The Geminid Meteor Shower is active every December but will peak on the evenings of December 13 and 14 this year, as per the several reports. The Geminid meteor shower occurs when Earth passes through a trail of dusty gravel and debris left behind by the famous ‘rock comet’ named 3200 Phaethon. A rock comet is a rocky asteroid that behaves like a comet, outgassing materials like rock grains, instead of a typical comet that outgasses ice. During the peak, there can be up to 120 multicolored meteors every hour, so there’s a pretty good chance you’ll see one!
According to NASA, “The dust and grit burn up when they run into Earth’s atmosphere in a flurry of ‘shooting stars.’”
The Geminids are best viewed during the night and predawn hours and are visible across the globe due to a nearly 24-hour broad maximum.

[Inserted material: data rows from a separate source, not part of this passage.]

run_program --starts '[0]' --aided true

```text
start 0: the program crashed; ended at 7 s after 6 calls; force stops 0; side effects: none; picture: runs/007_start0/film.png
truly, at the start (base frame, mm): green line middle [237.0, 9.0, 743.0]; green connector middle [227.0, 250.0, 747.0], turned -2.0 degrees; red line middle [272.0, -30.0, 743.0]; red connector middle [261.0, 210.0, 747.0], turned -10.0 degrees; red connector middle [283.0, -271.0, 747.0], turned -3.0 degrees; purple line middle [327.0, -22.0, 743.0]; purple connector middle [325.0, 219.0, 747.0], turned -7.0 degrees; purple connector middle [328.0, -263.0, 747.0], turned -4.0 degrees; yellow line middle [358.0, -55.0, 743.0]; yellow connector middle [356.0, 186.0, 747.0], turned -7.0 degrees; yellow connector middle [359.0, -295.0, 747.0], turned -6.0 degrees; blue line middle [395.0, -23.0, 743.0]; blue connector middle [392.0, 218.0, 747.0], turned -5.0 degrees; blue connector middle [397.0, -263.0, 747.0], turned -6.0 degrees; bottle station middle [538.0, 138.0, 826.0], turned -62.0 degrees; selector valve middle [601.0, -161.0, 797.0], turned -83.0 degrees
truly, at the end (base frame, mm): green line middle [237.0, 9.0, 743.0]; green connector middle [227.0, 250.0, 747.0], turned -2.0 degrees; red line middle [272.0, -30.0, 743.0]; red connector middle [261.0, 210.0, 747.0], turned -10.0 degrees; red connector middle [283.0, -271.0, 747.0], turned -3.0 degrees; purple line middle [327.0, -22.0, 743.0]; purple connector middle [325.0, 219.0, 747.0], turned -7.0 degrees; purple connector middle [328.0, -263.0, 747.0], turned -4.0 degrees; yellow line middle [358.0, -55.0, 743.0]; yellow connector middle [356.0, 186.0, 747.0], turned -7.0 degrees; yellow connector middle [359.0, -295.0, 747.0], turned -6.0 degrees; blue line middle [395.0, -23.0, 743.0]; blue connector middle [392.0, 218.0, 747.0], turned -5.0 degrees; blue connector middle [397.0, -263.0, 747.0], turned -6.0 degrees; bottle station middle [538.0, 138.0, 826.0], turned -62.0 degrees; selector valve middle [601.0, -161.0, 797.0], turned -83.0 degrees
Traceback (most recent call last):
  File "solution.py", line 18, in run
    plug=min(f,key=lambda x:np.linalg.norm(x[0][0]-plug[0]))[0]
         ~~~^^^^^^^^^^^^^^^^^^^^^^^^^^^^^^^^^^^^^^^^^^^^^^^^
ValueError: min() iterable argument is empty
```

This shower is considered one of the best opportunities for young viewers since this shower starts around 9 or 10 p.m.
To view the Geminids, find an area well away from city or street lights. Come prepared for winter temperatures with a sleeping bag, blanket or lawn chair. Lie flat on your back with your feet facing south and look up, taking in as much of the sky as possible. After about 30 minutes in the dark, your eyes will adapt and you will begin to see meteors. Be patient — the show will last until dawn, so you have plenty of time to catch a glimpse.
Meteors come from leftover comet particles and bits from asteroids. When these objects come around the sun, they leave a dusty trail behind them. Every year the Earth passes through these debris trails, which allows the bits to collide with our atmosphere where they disintegrate to create fiery and colorful streaks in the sky.
This Friday, look up to the sky to catch one of the most prolific and reliable meteor showers of the year!